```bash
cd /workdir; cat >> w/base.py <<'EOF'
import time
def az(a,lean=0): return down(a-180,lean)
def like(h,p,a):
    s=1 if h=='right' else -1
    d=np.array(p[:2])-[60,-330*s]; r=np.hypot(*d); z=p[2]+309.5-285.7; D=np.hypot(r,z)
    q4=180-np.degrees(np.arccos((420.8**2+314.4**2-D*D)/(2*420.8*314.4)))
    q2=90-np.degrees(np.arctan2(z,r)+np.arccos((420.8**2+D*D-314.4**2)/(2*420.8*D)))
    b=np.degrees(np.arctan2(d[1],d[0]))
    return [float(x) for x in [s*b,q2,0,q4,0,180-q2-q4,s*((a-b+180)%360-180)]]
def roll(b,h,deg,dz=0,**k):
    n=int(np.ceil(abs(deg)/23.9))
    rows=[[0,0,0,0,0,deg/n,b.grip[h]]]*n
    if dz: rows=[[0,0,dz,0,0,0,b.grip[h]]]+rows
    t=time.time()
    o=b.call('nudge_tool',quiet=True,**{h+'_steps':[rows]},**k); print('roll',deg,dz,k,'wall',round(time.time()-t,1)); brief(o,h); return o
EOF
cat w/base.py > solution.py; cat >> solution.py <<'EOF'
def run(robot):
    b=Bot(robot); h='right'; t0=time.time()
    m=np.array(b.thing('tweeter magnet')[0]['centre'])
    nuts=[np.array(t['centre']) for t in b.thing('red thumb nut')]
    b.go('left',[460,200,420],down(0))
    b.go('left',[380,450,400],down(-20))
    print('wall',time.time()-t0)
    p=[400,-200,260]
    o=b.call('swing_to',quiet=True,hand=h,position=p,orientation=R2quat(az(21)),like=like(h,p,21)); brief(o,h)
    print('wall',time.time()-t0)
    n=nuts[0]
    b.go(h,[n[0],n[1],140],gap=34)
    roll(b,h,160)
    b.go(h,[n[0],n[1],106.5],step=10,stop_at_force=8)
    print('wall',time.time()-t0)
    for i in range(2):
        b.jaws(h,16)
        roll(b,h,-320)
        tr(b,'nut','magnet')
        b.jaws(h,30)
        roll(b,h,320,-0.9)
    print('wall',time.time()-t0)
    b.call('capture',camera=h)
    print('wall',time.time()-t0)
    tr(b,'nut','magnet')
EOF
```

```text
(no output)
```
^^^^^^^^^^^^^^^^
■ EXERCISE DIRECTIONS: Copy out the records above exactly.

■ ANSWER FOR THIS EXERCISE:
```bash
cd /workdir; cat >> w/base.py <<'EOF'
import time
def az(a,lean=0): return down(a-180,lean)
def like(h,p,a):
    s=1 if h=='right' else -1
    d=np.array(p[:2])-[60,-330*s]; r=np.hypot(*d); z=p[2]+309.5-285.7; D=np.hypot(r,z)
    q4=180-np.degrees(np.arccos((420.8**2+314.4**2-D*D)/(2*420.8*314.4)))
    q2=90-np.degrees(np.arctan2(z,r)+np.arccos((420.8**2+D*D-314.4**2)/(2*420.8*D)))
    b=np.degrees(np.arctan2(d[1],d[0]))
    return [float(x) for x in [s*b,q2,0,q4,0,180-q2-q4,s*((a-b+180)%360-180)]]
def roll(b,h,deg,dz=0,**k):
    n=int(np.ceil(abs(deg)/23.9))
    rows=[[0,0,0,0,0,deg/n,b.grip[h]]]*n
    if dz: rows=[[0,0,dz,0,0,0,b.grip[h]]]+rows
    t=time.time()
    o=b.call('nudge_tool',quiet=True,**{h+'_steps':[rows]},**k); print('roll',deg,dz,k,'wall',round(time.time()-t,1)); brief(o,h); return o
EOF
cat w/base.py > solution.py; cat >> solution.py <<'EOF'
def run(robot):
    b=Bot(robot); h='right'; t0=time.time()
    m=np.array(b.thing('tweeter magnet')[0]['centre'])
    nuts=[np.array(t['centre']) for t in b.thing('red thumb nut')]
    b.go('left',[460,200,420],down(0))
    b.go('left',[380,450,400],down(-20))
    print('wall',time.time()-t0)
    p=[400,-200,260]
    o=b.call('swing_to',quiet=True,hand=h,position=p,orientation=R2quat(az(21)),like=like(h,p,21)); brief(o,h)
    print('wall',time.time()-t0)
    n=nuts[0]
    b.go(h,[n[0],n[1],140],gap=34)
    roll(b,h,160)
    b.go(h,[n[0],n[1],106.5],step=10,stop_at_force=8)
    print('wall',time.time()-t0)
    for i in range(2):
        b.jaws(h,16)
        roll(b,h,-320)
        tr(b,'nut','magnet')
        b.jaws(h,30)
        roll(b,h,320,-0.9)
    print('wall',time.time()-t0)
    b.call('capture',camera=h)
    print('wall',time.time()-t0)
    tr(b,'nut','magnet')
EOF
```

```text
(no output)
```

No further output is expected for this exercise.